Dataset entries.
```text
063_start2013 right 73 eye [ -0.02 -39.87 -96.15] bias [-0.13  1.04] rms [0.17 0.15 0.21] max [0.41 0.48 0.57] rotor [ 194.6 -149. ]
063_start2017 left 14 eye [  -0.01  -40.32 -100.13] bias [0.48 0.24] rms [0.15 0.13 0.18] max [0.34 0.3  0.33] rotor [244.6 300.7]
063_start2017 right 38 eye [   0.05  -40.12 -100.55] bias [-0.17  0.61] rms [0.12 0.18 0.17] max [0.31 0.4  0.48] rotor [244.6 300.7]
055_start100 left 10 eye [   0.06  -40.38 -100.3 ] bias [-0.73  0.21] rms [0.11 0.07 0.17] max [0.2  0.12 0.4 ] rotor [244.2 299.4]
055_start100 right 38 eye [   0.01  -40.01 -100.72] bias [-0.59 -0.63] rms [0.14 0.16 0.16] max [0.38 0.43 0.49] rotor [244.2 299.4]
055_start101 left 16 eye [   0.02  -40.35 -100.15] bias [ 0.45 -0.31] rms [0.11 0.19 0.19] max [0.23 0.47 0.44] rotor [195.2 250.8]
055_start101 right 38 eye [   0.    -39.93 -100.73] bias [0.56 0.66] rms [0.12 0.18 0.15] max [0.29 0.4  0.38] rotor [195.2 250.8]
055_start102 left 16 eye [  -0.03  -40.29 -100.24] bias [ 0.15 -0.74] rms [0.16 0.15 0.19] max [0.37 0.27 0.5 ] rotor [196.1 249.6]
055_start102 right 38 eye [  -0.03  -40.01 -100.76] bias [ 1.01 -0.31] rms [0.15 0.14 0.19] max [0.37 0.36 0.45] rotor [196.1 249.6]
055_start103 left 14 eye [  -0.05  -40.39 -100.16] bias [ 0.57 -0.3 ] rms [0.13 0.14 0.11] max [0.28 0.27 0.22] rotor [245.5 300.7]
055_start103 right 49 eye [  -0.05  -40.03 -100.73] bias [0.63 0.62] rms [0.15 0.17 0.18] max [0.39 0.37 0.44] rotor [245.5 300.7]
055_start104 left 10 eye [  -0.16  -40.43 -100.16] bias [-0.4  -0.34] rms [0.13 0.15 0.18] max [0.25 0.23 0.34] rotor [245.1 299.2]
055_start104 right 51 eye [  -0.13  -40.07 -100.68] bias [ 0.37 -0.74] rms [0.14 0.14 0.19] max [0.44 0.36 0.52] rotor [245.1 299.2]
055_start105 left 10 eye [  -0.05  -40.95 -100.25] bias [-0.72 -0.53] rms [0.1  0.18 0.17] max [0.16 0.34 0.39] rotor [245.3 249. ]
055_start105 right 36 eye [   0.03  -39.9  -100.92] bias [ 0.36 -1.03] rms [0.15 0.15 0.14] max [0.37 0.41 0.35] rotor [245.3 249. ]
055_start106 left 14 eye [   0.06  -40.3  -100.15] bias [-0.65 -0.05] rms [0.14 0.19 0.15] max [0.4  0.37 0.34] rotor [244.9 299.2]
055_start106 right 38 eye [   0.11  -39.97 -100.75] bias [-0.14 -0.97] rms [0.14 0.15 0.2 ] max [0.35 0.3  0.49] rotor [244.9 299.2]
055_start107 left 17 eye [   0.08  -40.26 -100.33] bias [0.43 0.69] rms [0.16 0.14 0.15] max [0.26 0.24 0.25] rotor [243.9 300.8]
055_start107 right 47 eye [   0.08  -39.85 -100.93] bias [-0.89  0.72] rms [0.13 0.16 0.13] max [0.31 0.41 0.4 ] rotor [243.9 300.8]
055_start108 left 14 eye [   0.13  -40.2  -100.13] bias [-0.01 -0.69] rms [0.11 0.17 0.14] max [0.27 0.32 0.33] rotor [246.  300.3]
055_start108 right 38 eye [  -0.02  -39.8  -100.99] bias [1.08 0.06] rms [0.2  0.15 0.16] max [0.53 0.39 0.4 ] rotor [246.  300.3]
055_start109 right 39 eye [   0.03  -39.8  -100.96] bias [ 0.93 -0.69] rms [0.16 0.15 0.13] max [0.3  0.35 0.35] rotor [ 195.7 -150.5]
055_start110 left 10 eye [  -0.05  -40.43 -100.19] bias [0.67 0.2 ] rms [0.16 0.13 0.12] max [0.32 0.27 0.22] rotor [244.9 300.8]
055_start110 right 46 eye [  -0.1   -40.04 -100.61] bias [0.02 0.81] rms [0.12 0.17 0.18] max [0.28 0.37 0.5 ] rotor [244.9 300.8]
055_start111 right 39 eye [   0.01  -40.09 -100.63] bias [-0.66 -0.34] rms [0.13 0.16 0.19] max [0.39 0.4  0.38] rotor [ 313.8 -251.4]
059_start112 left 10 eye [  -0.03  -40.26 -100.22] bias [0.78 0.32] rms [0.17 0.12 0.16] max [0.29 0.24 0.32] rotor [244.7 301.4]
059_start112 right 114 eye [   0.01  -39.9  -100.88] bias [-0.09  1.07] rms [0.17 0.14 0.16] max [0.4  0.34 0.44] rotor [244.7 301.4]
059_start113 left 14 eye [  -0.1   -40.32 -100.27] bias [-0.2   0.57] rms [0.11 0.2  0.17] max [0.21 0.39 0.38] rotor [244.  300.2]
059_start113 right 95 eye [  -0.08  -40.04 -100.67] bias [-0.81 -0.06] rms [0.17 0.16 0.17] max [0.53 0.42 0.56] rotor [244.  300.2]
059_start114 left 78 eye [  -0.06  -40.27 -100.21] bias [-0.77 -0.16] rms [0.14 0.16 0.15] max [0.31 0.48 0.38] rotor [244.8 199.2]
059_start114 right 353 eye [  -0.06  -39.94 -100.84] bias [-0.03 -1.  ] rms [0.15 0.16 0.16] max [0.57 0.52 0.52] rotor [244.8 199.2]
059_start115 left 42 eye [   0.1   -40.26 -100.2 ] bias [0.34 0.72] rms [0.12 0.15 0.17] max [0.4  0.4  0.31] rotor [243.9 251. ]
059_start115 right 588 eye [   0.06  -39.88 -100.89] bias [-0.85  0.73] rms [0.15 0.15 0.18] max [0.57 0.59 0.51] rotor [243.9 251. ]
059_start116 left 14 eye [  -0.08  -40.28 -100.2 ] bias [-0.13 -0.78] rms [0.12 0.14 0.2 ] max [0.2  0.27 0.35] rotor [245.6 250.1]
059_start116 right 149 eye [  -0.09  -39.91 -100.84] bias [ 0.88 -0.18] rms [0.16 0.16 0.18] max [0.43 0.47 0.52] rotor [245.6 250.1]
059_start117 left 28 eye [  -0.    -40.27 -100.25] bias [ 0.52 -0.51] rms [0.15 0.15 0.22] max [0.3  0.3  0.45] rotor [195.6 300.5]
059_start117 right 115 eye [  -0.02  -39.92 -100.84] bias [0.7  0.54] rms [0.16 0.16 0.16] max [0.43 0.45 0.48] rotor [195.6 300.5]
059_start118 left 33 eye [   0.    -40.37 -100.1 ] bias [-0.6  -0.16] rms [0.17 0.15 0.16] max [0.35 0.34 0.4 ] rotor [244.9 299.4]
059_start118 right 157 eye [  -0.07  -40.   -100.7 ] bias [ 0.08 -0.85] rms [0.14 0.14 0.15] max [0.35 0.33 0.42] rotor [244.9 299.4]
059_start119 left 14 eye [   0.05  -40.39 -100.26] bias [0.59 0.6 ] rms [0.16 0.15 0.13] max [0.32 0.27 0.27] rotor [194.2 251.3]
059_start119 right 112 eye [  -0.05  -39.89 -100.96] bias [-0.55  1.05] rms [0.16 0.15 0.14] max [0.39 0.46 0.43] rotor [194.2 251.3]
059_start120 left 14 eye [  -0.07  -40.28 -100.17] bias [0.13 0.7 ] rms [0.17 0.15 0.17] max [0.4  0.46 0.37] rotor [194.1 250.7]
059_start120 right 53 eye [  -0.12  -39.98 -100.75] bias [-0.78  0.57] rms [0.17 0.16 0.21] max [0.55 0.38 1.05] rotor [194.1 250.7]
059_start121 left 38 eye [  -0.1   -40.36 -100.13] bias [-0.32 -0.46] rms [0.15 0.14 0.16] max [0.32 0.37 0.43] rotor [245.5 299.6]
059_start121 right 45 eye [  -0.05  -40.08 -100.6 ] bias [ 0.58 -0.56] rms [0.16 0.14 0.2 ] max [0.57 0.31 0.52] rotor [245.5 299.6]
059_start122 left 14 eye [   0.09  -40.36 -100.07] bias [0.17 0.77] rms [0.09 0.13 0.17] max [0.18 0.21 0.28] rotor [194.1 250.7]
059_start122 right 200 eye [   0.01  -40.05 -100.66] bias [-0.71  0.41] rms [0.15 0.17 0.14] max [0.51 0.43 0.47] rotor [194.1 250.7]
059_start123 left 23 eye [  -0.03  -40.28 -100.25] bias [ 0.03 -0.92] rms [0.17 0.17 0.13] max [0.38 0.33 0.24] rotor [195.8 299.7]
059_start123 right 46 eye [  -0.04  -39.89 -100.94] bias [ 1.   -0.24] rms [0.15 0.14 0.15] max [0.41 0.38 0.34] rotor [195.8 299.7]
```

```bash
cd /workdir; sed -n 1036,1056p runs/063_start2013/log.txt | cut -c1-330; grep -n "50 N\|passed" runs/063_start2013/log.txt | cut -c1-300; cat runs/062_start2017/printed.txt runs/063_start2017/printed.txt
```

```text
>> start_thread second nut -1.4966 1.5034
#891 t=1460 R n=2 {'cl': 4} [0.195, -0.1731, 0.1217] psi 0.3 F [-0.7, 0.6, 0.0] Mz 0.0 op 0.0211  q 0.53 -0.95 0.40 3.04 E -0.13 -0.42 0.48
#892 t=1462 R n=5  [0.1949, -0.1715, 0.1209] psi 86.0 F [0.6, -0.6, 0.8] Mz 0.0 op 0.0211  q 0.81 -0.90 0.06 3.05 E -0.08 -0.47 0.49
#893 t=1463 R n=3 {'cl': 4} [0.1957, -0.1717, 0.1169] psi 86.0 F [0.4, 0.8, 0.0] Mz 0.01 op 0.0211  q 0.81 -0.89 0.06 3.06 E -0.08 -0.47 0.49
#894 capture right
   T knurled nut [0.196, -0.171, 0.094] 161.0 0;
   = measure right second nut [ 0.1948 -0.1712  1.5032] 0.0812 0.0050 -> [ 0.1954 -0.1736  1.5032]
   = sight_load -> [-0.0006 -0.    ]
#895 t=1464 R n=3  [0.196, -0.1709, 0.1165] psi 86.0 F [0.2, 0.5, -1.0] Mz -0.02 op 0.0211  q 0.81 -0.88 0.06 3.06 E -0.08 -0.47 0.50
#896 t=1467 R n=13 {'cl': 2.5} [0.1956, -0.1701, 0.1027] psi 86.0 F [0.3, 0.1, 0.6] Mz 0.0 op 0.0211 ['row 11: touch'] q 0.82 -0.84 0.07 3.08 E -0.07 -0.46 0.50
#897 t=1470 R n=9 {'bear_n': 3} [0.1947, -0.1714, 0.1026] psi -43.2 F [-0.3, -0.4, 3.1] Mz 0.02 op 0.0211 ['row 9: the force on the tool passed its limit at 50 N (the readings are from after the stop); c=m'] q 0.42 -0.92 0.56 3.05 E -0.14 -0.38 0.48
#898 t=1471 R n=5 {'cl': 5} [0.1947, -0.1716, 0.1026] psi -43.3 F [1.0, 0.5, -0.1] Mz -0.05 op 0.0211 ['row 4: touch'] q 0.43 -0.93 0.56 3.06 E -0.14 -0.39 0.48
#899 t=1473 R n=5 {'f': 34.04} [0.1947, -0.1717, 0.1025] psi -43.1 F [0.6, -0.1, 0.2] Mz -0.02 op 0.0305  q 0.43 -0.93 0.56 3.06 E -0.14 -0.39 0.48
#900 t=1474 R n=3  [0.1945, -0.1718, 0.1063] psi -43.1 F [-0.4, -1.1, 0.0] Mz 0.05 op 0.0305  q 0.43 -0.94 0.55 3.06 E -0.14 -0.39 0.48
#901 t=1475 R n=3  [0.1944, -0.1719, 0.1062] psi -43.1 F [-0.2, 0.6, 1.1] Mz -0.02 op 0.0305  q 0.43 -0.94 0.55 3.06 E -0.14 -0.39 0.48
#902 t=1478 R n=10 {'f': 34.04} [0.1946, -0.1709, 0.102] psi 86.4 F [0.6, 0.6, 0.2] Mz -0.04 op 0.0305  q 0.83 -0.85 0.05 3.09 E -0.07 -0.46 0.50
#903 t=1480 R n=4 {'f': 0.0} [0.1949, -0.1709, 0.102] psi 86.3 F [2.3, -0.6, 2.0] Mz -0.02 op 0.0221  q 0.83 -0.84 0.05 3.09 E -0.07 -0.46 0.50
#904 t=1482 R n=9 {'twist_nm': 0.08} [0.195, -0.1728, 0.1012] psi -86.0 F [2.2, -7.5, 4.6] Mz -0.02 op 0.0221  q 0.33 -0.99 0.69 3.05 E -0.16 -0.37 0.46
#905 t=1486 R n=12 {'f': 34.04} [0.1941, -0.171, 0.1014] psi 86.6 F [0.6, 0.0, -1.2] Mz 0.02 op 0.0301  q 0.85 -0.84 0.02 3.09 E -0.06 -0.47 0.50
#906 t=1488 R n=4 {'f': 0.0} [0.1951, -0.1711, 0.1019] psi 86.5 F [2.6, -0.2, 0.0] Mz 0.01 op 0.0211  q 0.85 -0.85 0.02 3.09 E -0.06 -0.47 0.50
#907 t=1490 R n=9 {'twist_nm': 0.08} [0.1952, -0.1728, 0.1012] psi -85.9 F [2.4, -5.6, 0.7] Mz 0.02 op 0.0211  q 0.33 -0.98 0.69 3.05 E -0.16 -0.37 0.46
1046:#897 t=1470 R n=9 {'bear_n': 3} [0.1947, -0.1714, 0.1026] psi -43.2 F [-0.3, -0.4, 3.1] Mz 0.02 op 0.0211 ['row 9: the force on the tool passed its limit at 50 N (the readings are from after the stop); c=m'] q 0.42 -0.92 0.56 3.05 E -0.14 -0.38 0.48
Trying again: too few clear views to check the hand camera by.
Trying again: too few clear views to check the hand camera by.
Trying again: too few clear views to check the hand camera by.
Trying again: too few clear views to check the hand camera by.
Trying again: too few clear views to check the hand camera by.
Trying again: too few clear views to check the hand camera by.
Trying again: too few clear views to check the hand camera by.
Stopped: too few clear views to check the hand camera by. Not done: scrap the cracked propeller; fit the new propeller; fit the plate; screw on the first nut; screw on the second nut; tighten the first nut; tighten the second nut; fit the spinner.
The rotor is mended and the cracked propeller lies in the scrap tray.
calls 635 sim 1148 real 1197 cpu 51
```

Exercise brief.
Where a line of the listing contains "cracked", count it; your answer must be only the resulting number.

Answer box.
2